These are the salad days of my son and daughters, my nephews and nieces, not that they are cold and green, rather that it’s their heyday, their walk in the sun, although salad, like the heyday of the young, can quickly go from crisp and cool to limp and warm, in an East of Eden boxcar minute.

In Shakespeare’s Antony and Cleopatra, Cleopatra is regretting her youthful dalliances with Julius Caesar when she says,
…My salad days, / When I was green in judgment, cold in blood…
Shakespeare uses the phrase salad days presumably to mean youthful and impulsive. Cleopatra’s words, “green” and “cold” suggest good qualities in salad and youthful dalliance.

Which leads me to another tossed salad, the offbeat love story of H.I. McDonough (Nicholas Cage) and Edwina (Holly Hunter), in the movie, Raising Arizona.
H.I. McDonough – voiceover (Nicholas Cage): These were the happy days, the salad days as they say. And Ed felt that havin’ a critter was the next logical step. It was all she thought about. Her point was that there was too much love and beauty for just the two of us and every day we kept a child out of the world was a day he might later regret havin’ missed.

The term salad days represents H.I. and Ed at the zenith of their youthful exuberance. I mean, after all, H.I. did rob a convenience store with a ladies panty on his head.

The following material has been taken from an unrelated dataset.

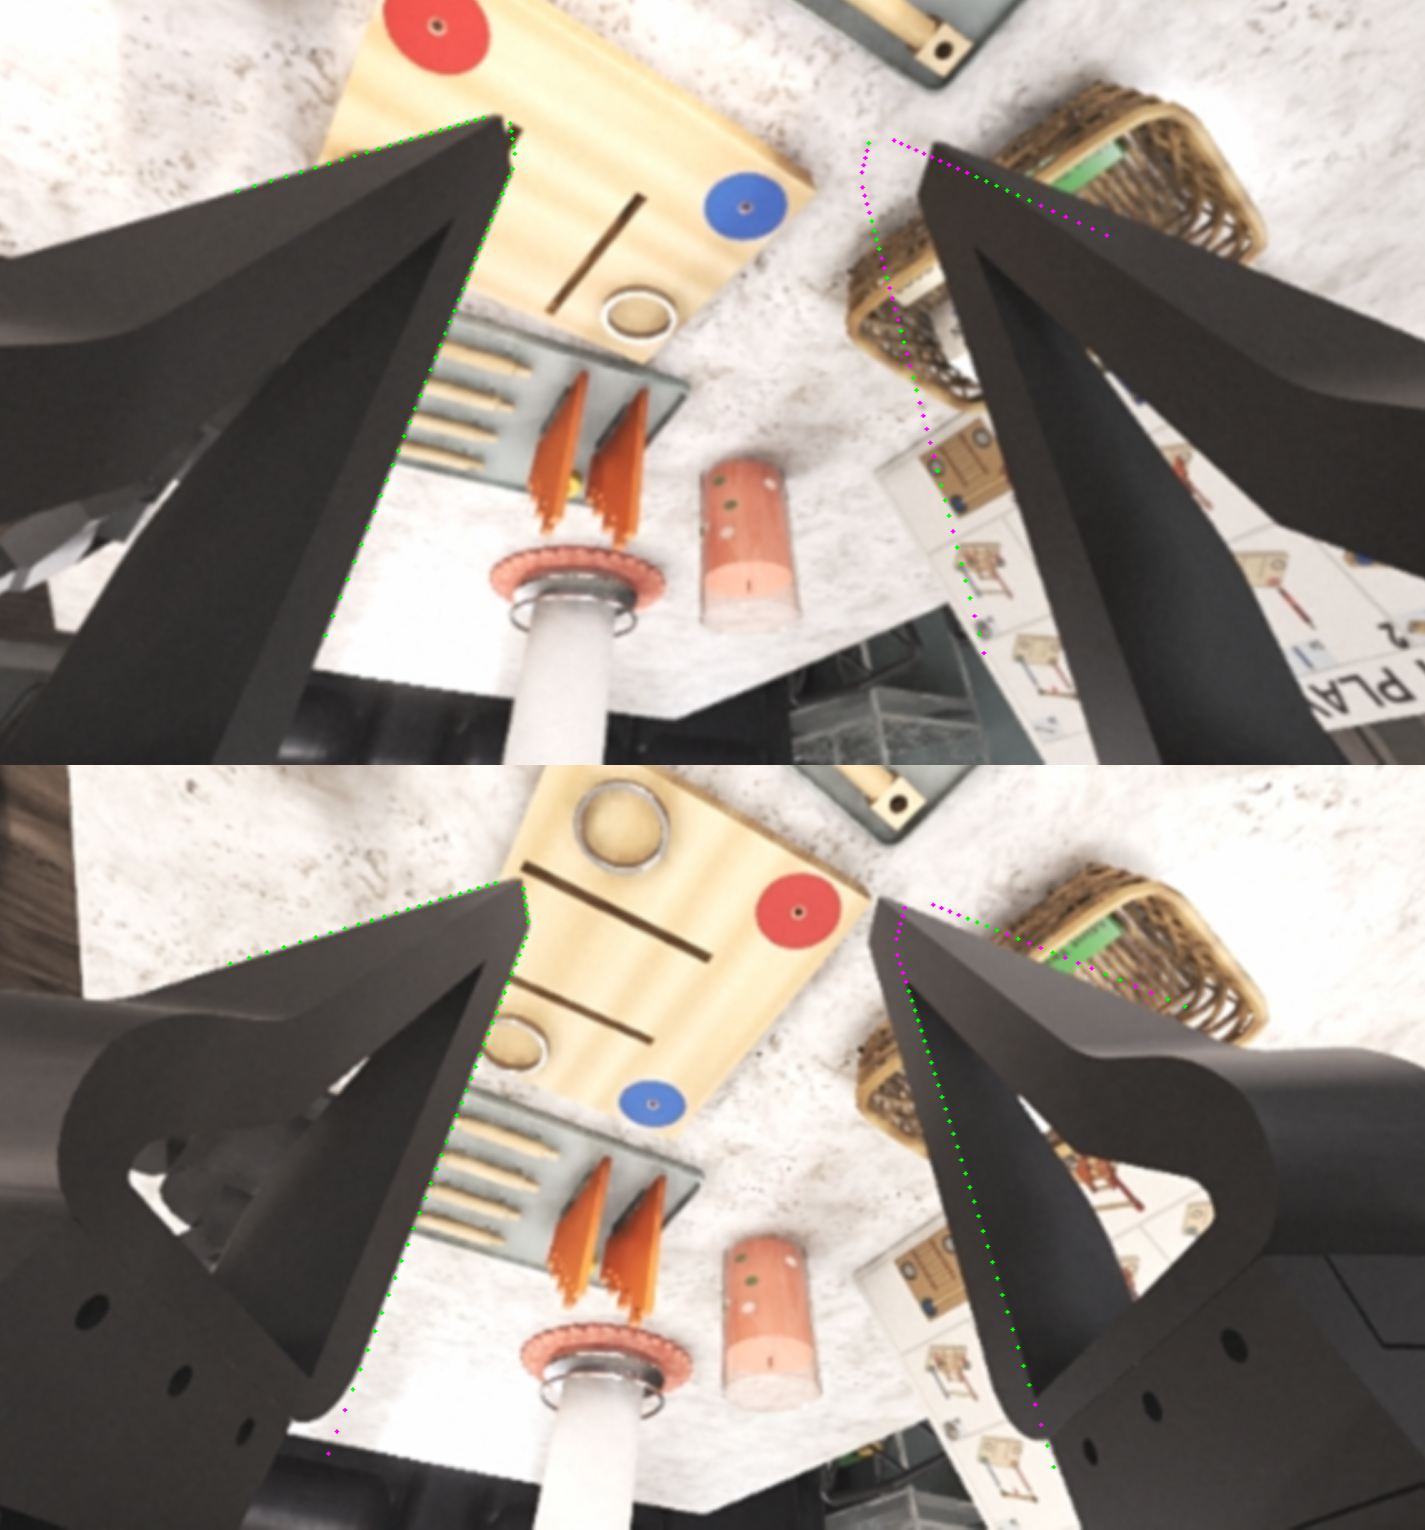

That’s very cold and green.

These salad days remind me of the weddings of the past few years in our family and of weddings to come. I recently asked Karen, “Have you attended all of your nieces and nephews weddings so far?” There are 26 possible weddings…7 so far…Karen has made all 7, and has plans to attend 19 more, if invited.

It’s early in the day of cold and green for these youngsters, so much so that I’m changing the name, with all due respect to Bill Shakespeare. I’m changing the name from salad days to cake days, these days of love and marriage, of youth and odd behavior, and wedding cake. Besides, cake is sweeter and you can stick cake in the freezer and eat it a year later on it’s anniversary. Try that with salad.

In two weeks, we’ll be fork deep in icing on the wedding day of Brandon and Liz, and Liz will become Elizabeth Taylor, who once played Cleopatra in the eponymous movie. And I’ll do what I love to do at weddings. Dance and eat cake.

As for dancing, my skills are measured in pulses of bodily confusion, illustrated again with dialogue from “Raising Arizona,”
Gale (John Goodman): Everybody freeze. Everybody get down on the ground.
Old Man: Well which is it young feller? You want me to freeze or get down on the ground? I mean to say if’n I freeze I can’t rightly drop and if’n I drop I’m gonna be in motion.
That’s exactly how I dance…somewhere in between frozen and dropping to the ground.
Cake on the other hand is more natural. The last wedding cake I had was so good that I had it and I ate it too. I had always heard that you couldn’t do that, but I did.

Twenty-six salad and cake people, ages 16 to 35. Hmmm, we’ll eat a lot of cake in the coming years, and dance many strange dances.

Just think honey, only 19 more weddings to go. You better buy some dancing shoes and a silver fork because that’s a lot of cake and kemosabe. But it will be fun…we’ll dance like Justin Timberlake doing the Mambo Cakewalk while everyone watches and we won’t even care and then we’ll eat Italian wedding cake with coconut icing, but unlike Cleopatra, we won’t regret that dalliance one little bit, because these are after all, our cake days, when we dance with abandon and lick the icing from our fingers.